Government Resolution No. 80/NQ-CP, dated May 19, 2011, on orientations on sustainable poverty reduction from 2011 to 2020 defines a harmonious and comprehensive poverty reduction program and creates a new approach in rapid and sustainable poverty reduction. This serves as a firm foundation for developing a system of policies, programmes and projects, directly supporting the poor and poor households nationwide and at the same time mobilising resources for rapid and sustainable poverty reduction in ethnic minority regions, aiming at raising the per capita income of poor households 3.5 folds and reducing the rate of poor households in the country by 2 percent per year and 4 percent a year for poor districts and communes according to poverty criteria of each period. The Government has demonstrated its determination to fulfill the UN Millennium Development Goals that Vietnam has committed to.

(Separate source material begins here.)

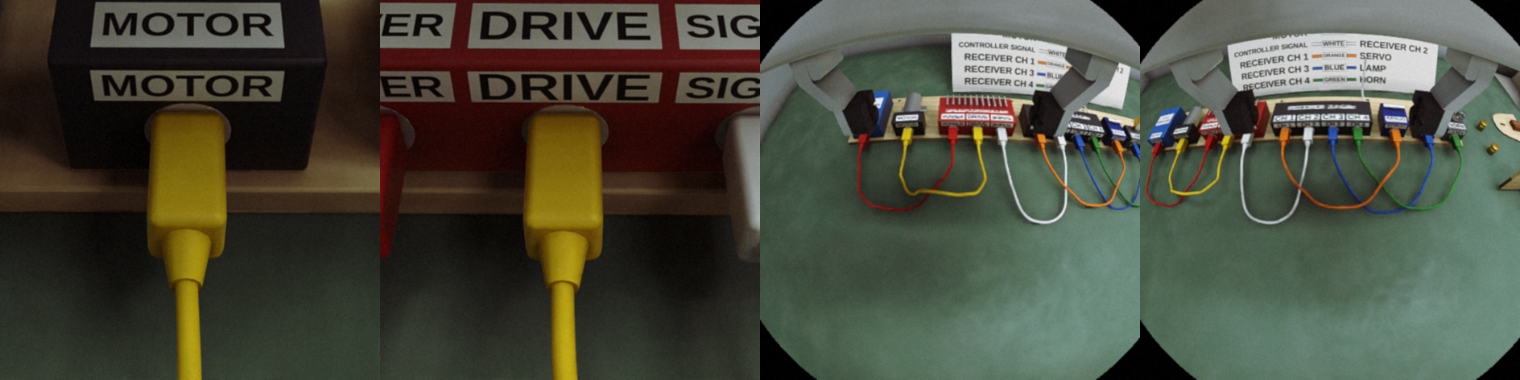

In the Government’s Action Program to implement Resolution No. 15-NQ/TW of the 11th Party Central Committee on some issues concerning social welfare policies in the 2012 - 2020 period, the poverty reduction task was clearly identified: “Continue to effectively implement the Government’s Resolution No. 80/NQ-CP dated May 19, 2011 on orientations for sustainable poverty reduction from 2011 to 2020 and Resolution No. 30a/2008/NQ-CP dated December 27, 2012 on the Programme of Rapid and Sustainable Poverty Reduction in poor districts and the National Target Programme of Sustainable Poverty Reduction, amendments and supplements to policies for near poor households”.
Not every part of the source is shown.